Montana 1948
- First edition
- Author: Larry Watson
- Language: English
- Genre: Western novel
- Publisher: Milkweed Editions
- Publication date: 1993
- Publication place: United States
- Media type: Print (Paperback)
- Pages: 169
- ISBN: 1-57131-061-4
- OCLC: 148649293
- Followed by: Justice

= Montana 1948 =

1993 novella by Larry Watson

Montana 1948 is a 1993 novella by Larry Watson. The novella focuses on the life of young Montanan David Hayden, his family and the fictional town of Bentrock, Montana, and focuses on the struggles of a family torn between loyalty and justice. It was awarded the Milkweed National Fiction Prize.

== Plot ==

When Marie is found dead after making significant recovery before, Frank convinces the family that the cause of death was pneumonia. When David admits to seeing his uncle leave the residence hours before his babysitter's death, Wesley later confronts Frank about his actions at a family dinner at their parents' house and they reach a compromise, where Wes agrees to forget the whole incident. David, who was playing with his grandfather's pistol, once contemplates shooting Frank because of all the troubles he has given their family. Eventually, David decides to tell his parents Frank leaving their house time Marie died, implying that Frank was involved in the actions.

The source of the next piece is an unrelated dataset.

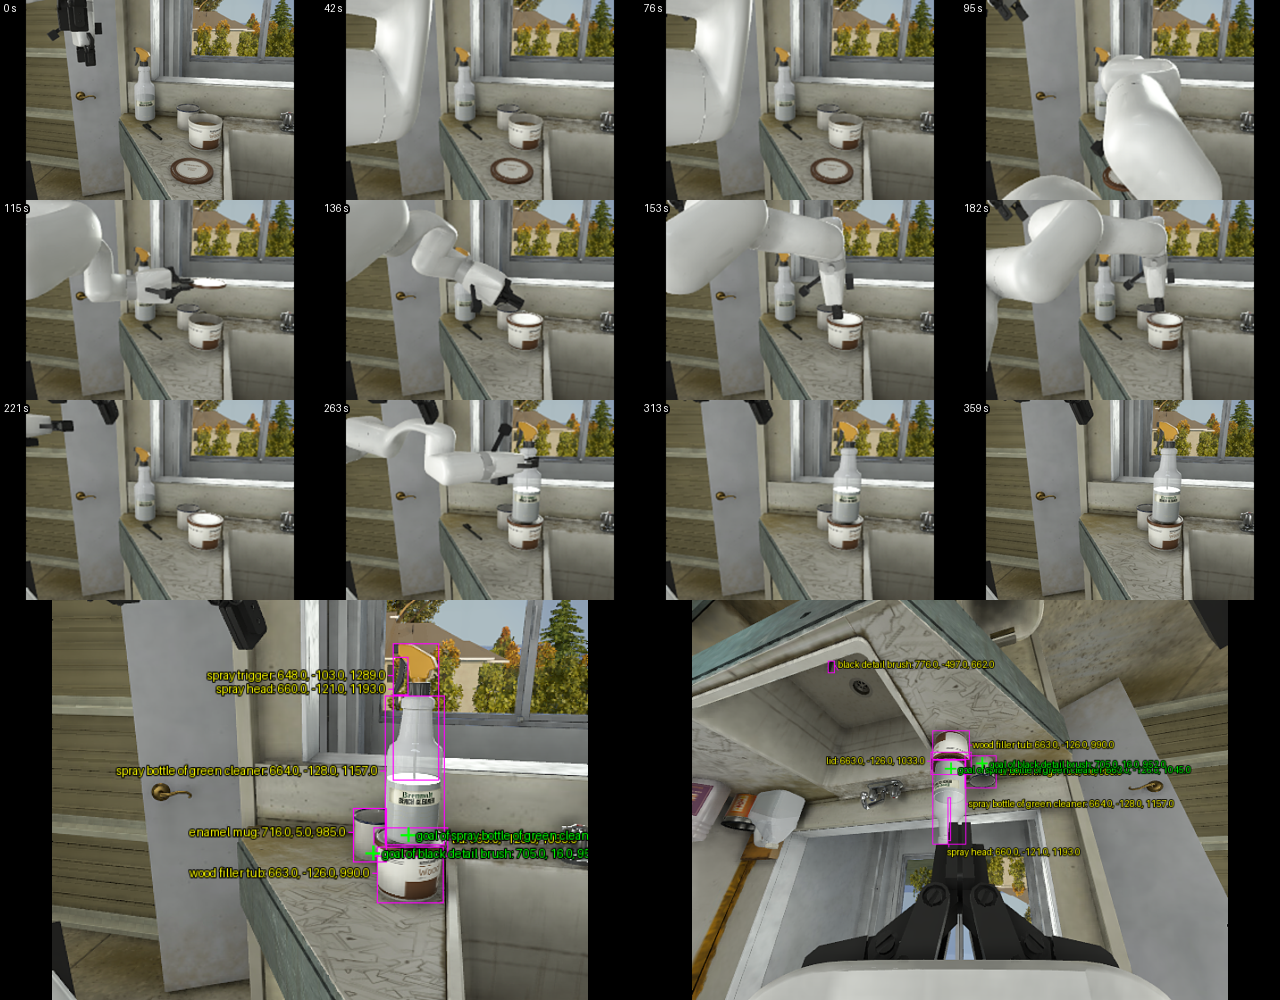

Wesley arrests Frank, who admits to killing Marie and molesting Native American women and arrests him in the basement, in order to avoid the embarrassment Frank would experience by going to the local jail. Wesley and Frank's father Julian is opposed to Frank's arrest and sends men to break Frank free at the house when Wesley is not there. Gail tries to scare them away by firing shotgun shots into the air. Gail later pleads for Wes to stop the nonsense and take Frank out the home so everything would stop. Wesley's moral values override his family loyalty and he agrees to take his brother to the local jail the next day. The sound of jars breaking in the basement, so the family wakes up. In the morning, Wesley finds that Frank killed himself by slitting his wrists with the broken glass.

After that, David and his family moves out of Bentrock, ending the fight between Wes and his dad.